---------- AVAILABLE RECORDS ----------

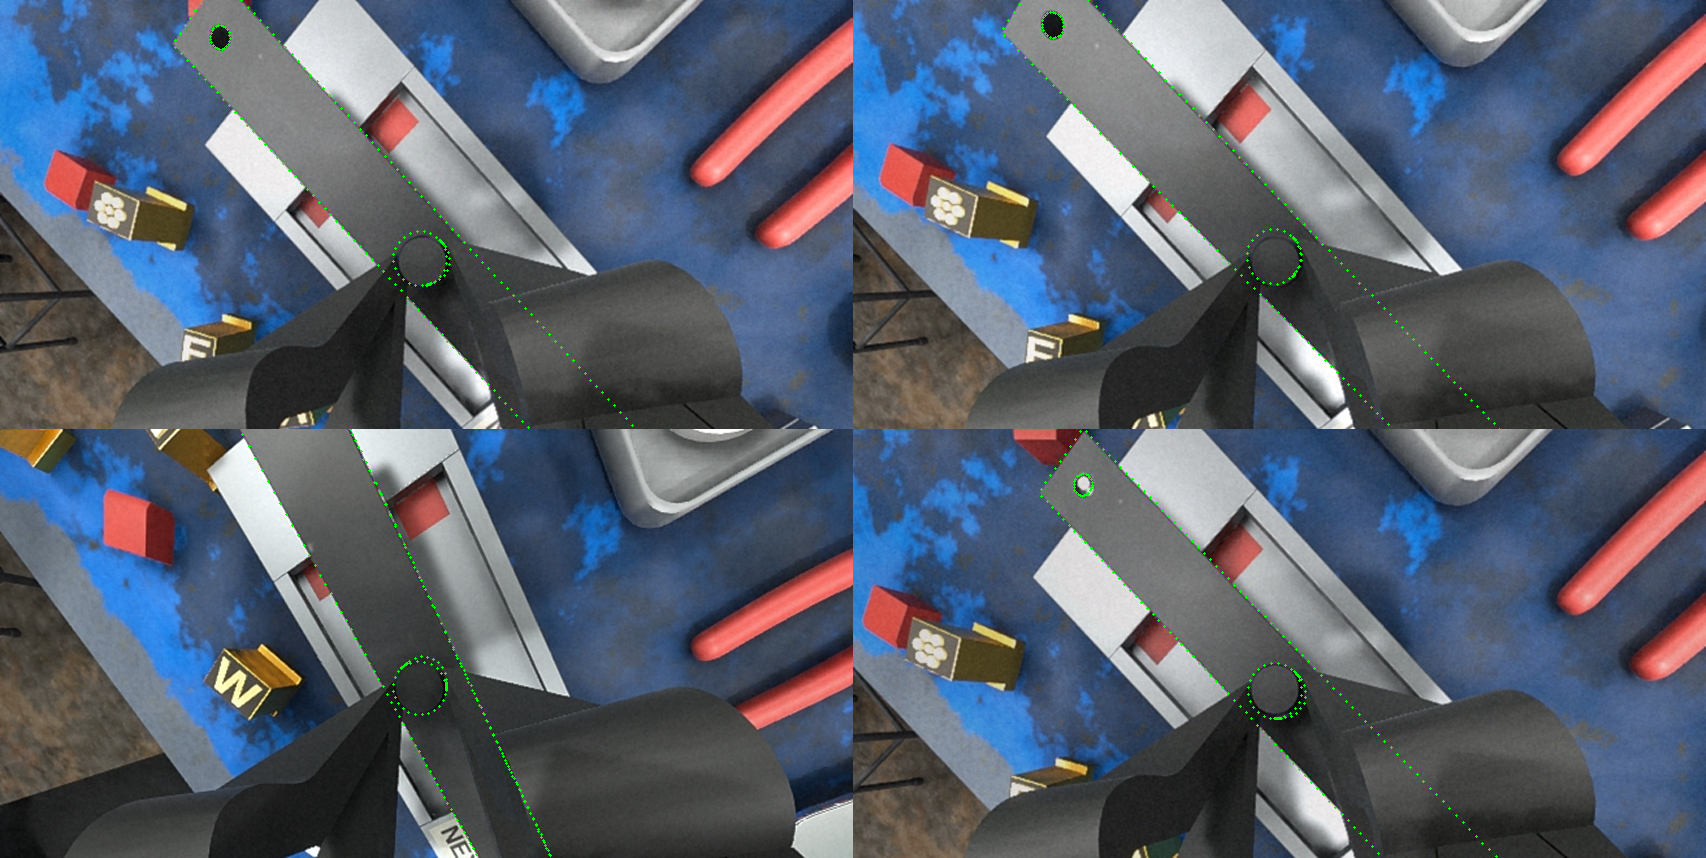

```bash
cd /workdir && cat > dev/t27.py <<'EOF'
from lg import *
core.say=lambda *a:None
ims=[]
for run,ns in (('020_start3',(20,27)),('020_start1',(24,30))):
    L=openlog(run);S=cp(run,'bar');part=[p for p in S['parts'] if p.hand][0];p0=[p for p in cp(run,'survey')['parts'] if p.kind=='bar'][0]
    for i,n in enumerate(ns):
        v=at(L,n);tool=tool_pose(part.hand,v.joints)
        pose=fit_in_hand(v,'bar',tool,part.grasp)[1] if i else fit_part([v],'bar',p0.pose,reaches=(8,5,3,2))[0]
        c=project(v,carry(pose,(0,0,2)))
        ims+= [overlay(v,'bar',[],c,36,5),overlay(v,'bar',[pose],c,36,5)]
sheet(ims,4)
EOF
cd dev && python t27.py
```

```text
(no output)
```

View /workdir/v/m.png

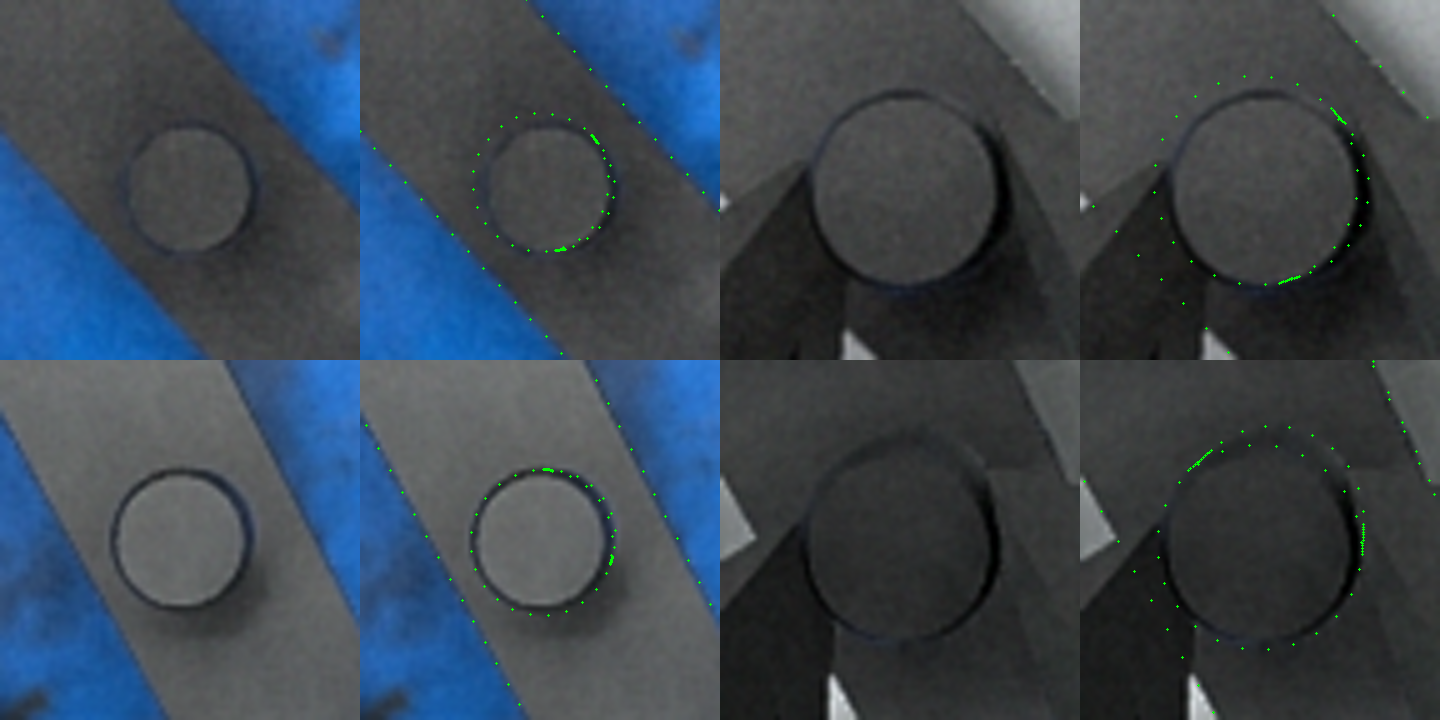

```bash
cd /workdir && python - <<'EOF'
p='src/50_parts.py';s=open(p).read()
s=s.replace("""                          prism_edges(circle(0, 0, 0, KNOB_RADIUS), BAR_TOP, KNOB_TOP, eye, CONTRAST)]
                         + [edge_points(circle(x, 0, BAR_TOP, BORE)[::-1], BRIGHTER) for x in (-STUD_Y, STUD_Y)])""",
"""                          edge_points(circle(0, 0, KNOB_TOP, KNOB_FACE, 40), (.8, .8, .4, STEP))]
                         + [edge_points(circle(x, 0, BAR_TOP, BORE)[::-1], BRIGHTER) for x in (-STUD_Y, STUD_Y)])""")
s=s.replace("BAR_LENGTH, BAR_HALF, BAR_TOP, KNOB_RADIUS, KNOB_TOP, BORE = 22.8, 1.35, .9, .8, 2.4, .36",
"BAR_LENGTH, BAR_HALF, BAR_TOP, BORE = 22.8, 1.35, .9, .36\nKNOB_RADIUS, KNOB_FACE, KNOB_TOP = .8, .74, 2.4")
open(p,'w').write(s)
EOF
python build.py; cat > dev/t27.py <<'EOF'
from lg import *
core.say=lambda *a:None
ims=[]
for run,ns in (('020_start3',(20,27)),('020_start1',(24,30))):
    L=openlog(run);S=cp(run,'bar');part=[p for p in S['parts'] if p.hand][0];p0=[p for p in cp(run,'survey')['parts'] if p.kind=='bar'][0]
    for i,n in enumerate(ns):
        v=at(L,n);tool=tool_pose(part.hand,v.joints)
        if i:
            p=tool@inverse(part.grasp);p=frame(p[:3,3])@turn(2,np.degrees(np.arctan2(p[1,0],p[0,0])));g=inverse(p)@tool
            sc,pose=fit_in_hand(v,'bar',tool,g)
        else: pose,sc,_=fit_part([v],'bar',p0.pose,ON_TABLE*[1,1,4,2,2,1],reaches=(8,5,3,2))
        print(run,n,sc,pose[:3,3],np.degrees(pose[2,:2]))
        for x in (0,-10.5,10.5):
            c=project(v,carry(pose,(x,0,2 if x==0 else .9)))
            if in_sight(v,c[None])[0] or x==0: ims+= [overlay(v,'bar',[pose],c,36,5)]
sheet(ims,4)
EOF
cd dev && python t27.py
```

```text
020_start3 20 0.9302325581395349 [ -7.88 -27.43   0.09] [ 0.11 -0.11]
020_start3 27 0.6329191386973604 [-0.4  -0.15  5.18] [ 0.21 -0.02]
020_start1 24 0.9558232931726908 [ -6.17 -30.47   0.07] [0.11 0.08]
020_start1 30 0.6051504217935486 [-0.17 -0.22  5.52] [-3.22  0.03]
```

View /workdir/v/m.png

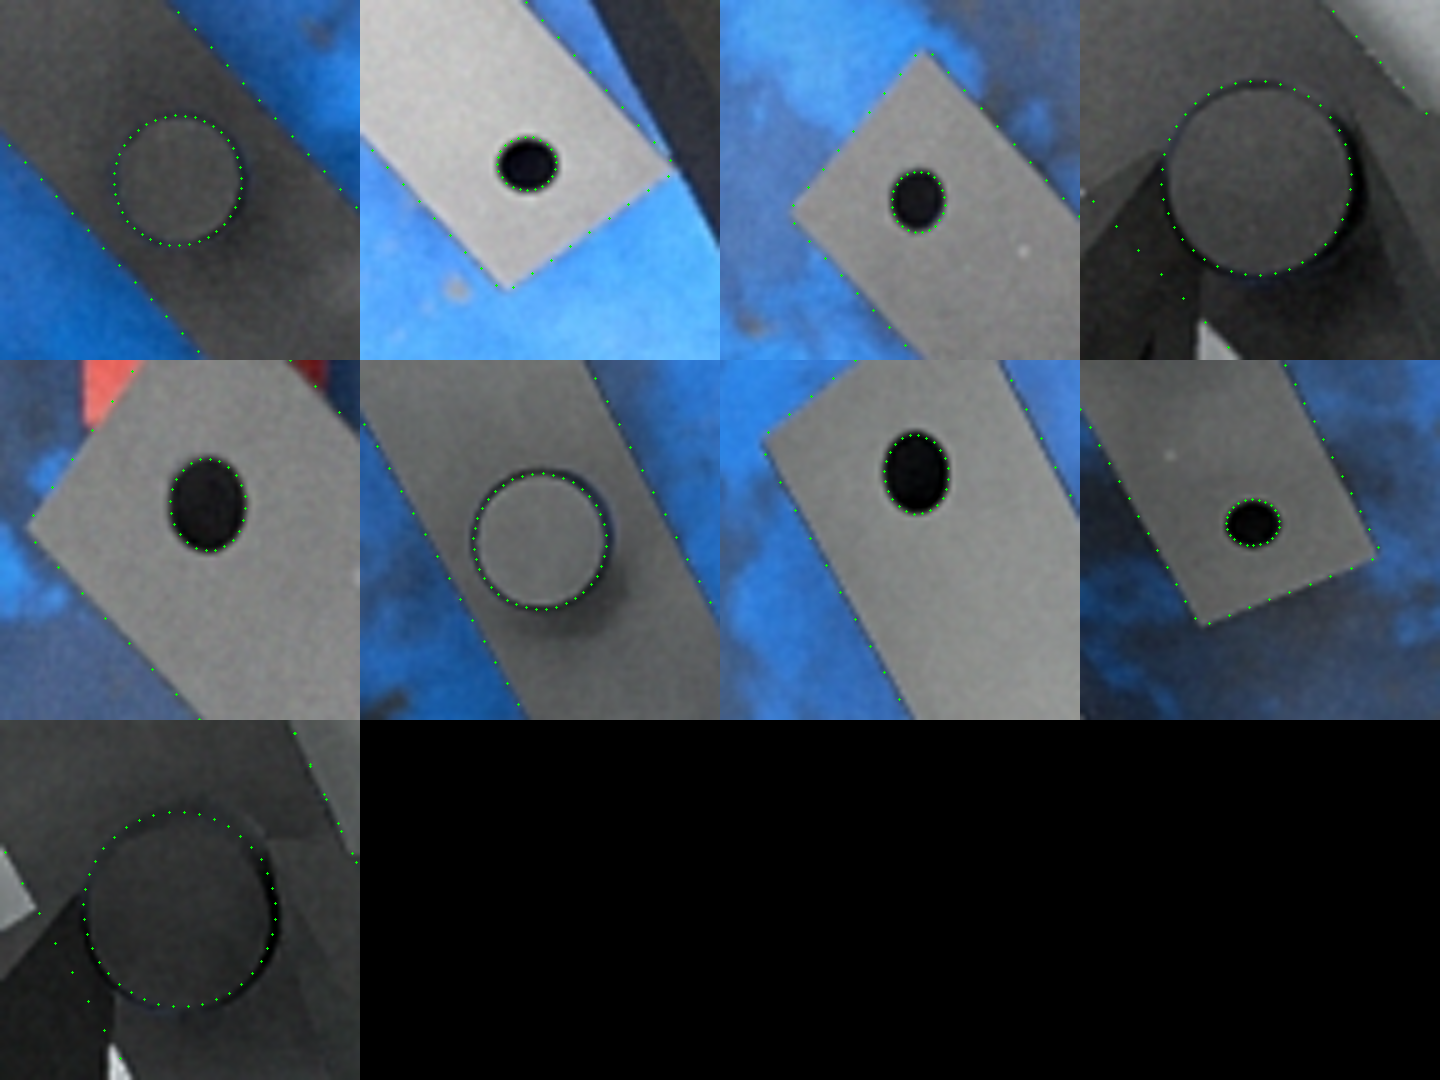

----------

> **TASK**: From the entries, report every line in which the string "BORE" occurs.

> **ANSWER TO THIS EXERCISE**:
                         + [edge_points(circle(x, 0, BAR_TOP, BORE)[::-1], BRIGHTER) for x in (-STUD_Y, STUD_Y)])""",
                         + [edge_points(circle(x, 0, BAR_TOP, BORE)[::-1], BRIGHTER) for x in (-STUD_Y, STUD_Y)])""")
s=s.replace("BAR_LENGTH, BAR_HALF, BAR_TOP, KNOB_RADIUS, KNOB_TOP, BORE = 22.8, 1.35, .9, .8, 2.4, .36",
"BAR_LENGTH, BAR_HALF, BAR_TOP, BORE = 22.8, 1.35, .9, .36\nKNOB_RADIUS, KNOB_FACE, KNOB_TOP = .8, .74, 2.4")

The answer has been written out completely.